Assisted suicide is neither painless
nor dignified.
Death by euthanasia or assisted suicide are similar to death by drowning.
Alex Schadenberg
Executive Director, Euthanasia Prevention Coalition
Alex Schadenberg
Executive Director, Euthanasia Prevention Coalition
I have published several articles about the research by Dr Joel Zivot, concerning autopsy results from people who died by lethal injection. Dr Zivot is an assistant professor of anesthesiology/critical care at Emory University School of Medicine in Atlanta. The Spectator published a great article by Dr Zivot on September 18 titled: Assisted Suicide is neither painless nor dignified. Zivot is challenging
the upcoming assisted suicide bill.
Link to a podcast segment "Let's Find Out" between assisted suicide lobby leader Dr Jacky Davis and Dr Joel Zivot
Zivot explains that he is an expert witness opposing lethal injection executions in America. Zivot opens his article by provacatively stating:
I am quite certain that assisted suicide is not painless or peaceful or dignified. In fact, in the majority of cases, it is a very painful death.

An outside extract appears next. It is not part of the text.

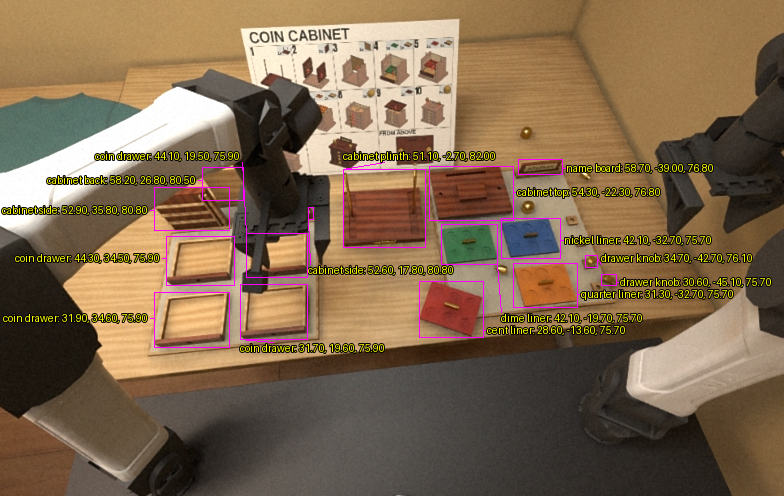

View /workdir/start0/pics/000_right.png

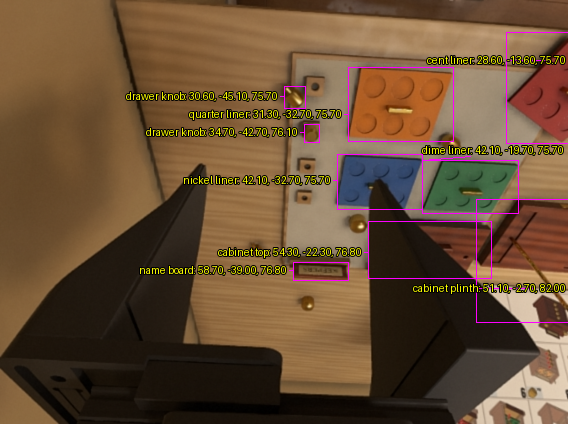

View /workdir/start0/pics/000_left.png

The death penalty is not the same as assisted dying, of course. Executions are meant to be punishment; euthanasia is about relief from suffering. Yet for both euthanasia and executions, paralytic drugs are used. These drugs, given in high enough doses, mean that a patient cannot move a muscle, cannot express any outward or visible sign of pain. But that doesn’t mean that he or she is free from suffering.
Zivot explains his experience with death by lethal injection:
In 2014, I watched the lethal injection of Marcus Wellons in a Georgia prison. The 59-year-old had been sentenced to death for the rape and murder of his 15-year-old neighbour India Roberts in 1989. ‘I’m going home to be with Jesus’ were his final words as the drugs entered his body.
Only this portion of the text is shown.